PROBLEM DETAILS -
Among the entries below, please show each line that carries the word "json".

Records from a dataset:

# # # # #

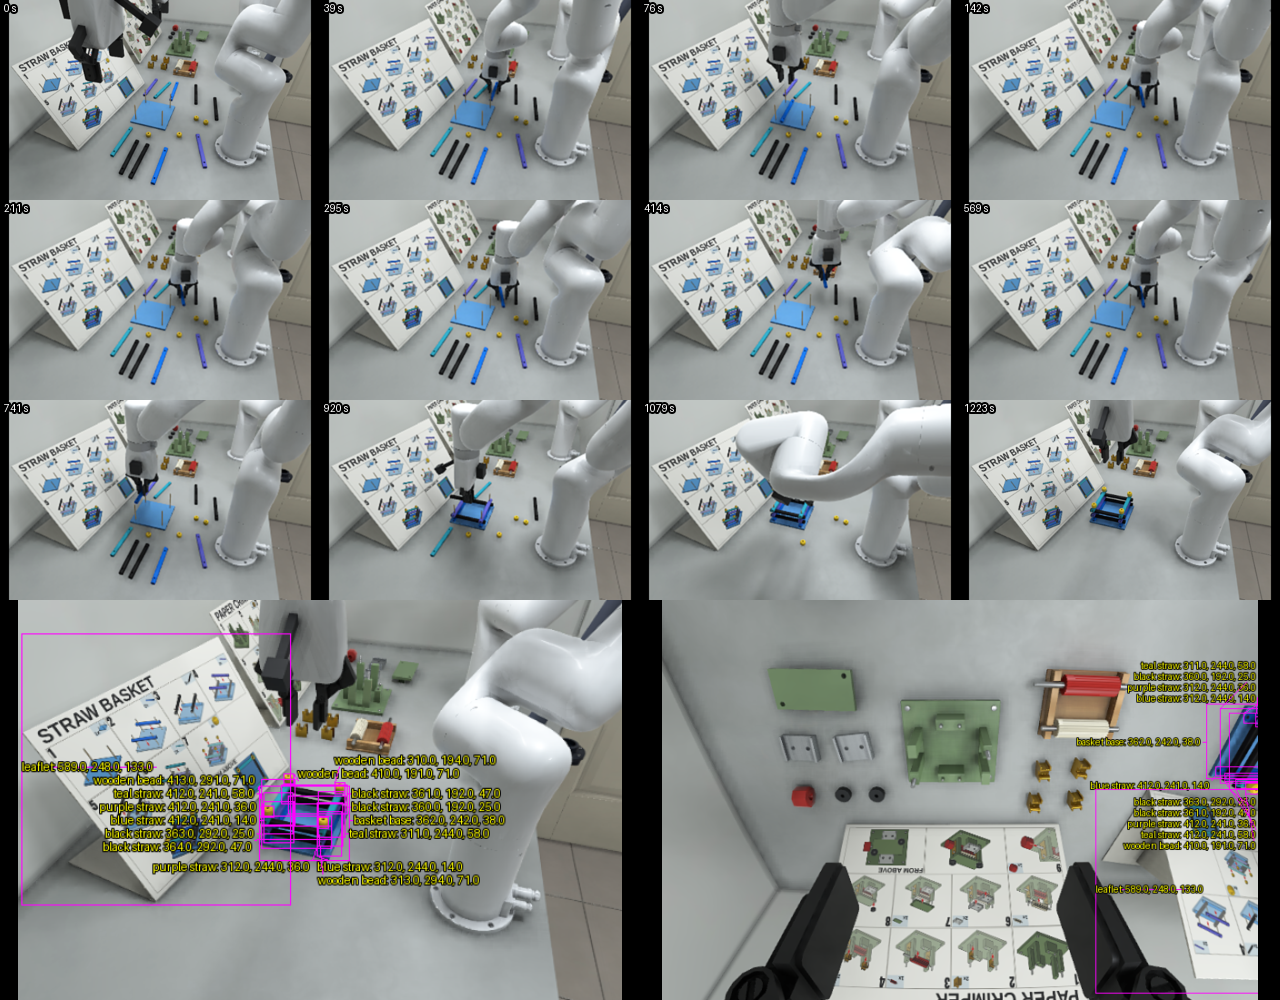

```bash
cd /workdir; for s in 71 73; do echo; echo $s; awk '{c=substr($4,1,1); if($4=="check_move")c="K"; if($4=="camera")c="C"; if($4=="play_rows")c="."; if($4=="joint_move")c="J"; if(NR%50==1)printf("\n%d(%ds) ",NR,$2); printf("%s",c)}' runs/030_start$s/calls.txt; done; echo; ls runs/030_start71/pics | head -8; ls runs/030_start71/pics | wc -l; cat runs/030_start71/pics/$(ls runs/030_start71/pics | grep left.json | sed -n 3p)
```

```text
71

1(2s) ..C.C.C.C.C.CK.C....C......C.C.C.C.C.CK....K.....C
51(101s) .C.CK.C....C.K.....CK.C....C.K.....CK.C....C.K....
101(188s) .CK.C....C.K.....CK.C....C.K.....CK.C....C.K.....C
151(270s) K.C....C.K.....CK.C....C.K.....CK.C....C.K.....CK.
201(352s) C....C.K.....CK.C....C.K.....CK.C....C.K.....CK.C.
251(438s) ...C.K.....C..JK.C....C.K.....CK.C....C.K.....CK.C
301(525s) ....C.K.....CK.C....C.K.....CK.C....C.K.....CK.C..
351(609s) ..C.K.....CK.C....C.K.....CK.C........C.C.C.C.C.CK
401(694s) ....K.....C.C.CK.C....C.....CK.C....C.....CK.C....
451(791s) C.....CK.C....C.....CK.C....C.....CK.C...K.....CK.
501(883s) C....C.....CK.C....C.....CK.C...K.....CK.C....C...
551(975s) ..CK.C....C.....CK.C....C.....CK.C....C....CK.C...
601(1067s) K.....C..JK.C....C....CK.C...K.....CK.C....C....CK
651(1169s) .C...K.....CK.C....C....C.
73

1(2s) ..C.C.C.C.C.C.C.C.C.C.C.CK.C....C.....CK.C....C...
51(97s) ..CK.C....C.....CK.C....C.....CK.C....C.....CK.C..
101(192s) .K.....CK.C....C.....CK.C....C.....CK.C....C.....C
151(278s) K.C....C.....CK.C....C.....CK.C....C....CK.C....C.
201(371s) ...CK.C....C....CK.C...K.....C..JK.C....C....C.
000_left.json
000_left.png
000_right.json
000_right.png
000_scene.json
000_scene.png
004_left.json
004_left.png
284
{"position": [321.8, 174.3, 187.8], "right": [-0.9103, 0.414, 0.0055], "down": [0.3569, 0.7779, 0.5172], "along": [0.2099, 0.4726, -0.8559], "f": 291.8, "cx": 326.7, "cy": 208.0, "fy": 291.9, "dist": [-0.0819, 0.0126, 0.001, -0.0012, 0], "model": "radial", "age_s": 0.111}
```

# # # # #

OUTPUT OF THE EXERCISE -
cd /workdir; for s in 71 73; do echo; echo $s; awk '{c=substr($4,1,1); if($4=="check_move")c="K"; if($4=="camera")c="C"; if($4=="play_rows")c="."; if($4=="joint_move")c="J"; if(NR%50==1)printf("\n%d(%ds) ",NR,$2); printf("%s",c)}' runs/030_start$s/calls.txt; done; echo; ls runs/030_start71/pics | head -8; ls runs/030_start71/pics | wc -l; cat runs/030_start71/pics/$(ls runs/030_start71/pics | grep left.json | sed -n 3p)
000_left.json
000_right.json
000_scene.json
004_left.json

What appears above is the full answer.